Dès lors, le jeune homme fut incapable de faire face à la vague de chaleur qui venait de s'écraser contre son cœur. Trop tard. C'était trop tard. Le parfum de vanille avait déjà enveloppé tous ses sens, comme la douceur de ses lèvres avait déjà tatoué sa peau. Cet instant sembla si bref et pourtant si long... Comme si quelque chose au fond de lui avait réussi à prendre les commandes de l'univers entier et, sous les oripeaux de la plus noble des causes, était parvenu à manipuler le temps pour que seule une voix, timide et maladroite, retentisse maintenant dans l'esprit d'Ayden. Et c'est ainsi qu'au nom de l'amour, le cœur, paré de son armure scintillante de pureté et d'innocence, parvint à déployer le fouet qui, en un seul claquement, dompta le tigre sauvage qui habitait le jeune homme depuis toujours.
Alors avant qu'Angélique ne s'éloigne à nouveau de son visage, il glissa sa main sur sa nuque. Sous ses doigts, il sentit ses muscles se raidir, résister, puis se relâcher pour mieux s'abandonner aux caresses. De son pouce, il effleura la peau lisse de son cou, précisément là où palpitait son cœur timide.
Dévorée par les sentiments contraires qui fusaient en elle en réponse à cette proximité alarmante, Angie hésita un instant, puis finit par plonger son regard dans celui de son ami. Ce dernier murmura, d'une voix à peine audible :
— Ne pars pas. J'ai encore mal... là.
Son doigt désigna ses propres lèvres et Angie sentit de longs frissons parcourir sa colonne vertébrale. En cet instant, le silence de la pudeur fut son maître absolu. Malgré cela, elle fut incapable de penser à autre chose qu'à la sensation qu'un baiser avec Ayden eût pu lui procurer. À l'ardeur avec laquelle il eût pu la serrer dans ses bras. Au désir qu'elle eût pu réveiller chez cet homme. Et tout cela, en dépit de leur sacro-sainte amitié...

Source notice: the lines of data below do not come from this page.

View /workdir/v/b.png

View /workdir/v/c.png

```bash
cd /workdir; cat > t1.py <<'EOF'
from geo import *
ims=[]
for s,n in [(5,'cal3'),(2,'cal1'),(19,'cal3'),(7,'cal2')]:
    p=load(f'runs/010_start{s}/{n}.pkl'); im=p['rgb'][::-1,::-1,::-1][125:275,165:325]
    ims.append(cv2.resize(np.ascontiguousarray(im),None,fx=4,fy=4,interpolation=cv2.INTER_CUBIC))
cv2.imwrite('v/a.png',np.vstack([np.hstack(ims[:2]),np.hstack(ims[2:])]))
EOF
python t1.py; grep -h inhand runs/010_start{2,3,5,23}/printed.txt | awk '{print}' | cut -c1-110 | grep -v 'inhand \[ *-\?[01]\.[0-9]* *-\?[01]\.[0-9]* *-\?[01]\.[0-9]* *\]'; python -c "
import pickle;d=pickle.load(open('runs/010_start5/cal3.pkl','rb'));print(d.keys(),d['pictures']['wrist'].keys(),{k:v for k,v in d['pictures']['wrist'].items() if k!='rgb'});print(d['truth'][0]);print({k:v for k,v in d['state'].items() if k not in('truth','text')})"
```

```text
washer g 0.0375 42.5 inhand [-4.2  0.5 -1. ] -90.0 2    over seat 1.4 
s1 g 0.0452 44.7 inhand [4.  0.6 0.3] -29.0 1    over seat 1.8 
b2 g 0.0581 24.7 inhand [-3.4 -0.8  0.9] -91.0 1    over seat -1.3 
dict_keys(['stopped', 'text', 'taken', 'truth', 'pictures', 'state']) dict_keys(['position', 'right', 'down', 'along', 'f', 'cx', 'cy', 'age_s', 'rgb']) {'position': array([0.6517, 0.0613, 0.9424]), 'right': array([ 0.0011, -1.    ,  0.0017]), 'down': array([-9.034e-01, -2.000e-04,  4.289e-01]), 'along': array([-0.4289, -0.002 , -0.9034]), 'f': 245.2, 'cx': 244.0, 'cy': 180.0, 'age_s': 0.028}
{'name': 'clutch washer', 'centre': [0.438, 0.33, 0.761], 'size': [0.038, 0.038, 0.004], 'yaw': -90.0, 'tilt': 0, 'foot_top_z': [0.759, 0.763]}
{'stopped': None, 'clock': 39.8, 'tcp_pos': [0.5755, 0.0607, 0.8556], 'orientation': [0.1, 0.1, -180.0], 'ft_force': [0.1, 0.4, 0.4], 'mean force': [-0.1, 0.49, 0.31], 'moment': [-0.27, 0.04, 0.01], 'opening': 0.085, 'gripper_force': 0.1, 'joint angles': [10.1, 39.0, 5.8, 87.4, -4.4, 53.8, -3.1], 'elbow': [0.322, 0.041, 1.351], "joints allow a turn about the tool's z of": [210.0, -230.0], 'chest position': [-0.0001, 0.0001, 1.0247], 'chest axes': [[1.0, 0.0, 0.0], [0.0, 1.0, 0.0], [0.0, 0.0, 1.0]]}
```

Et soudain, comme frappée par un éclair divin, Angélique sut. Elle sut que son avenir se trouvait là, dans le reflet de ces iris émeraude qui ne se détachaient plus des siennes. Que son bonheur demeurait dans la caresse de ce souffle sur son nez et que sa vie n'avait de sens que si son cœur de femme continuait à battre sous ces doigts. Elle sut que son amour était là, depuis toujours. Bien caché dans le coin de ces lèvres qu'elle n'avait jamais pensé effleurer un jour des siennes.
Ayden était là.
Et lorsque le baiser de ces deux nouveaux êtres réunis s'intensifia, lorsque leurs deux âmes appelèrent à ne faire qu'une, enveloppées de la douce lueur orangée qui berçait leur amour naissant, la certitude absolue consacra leur union et les lia à l'infini à travers la troisième vie qui, cette nuit-là, s'éveilla timidement en leur sein.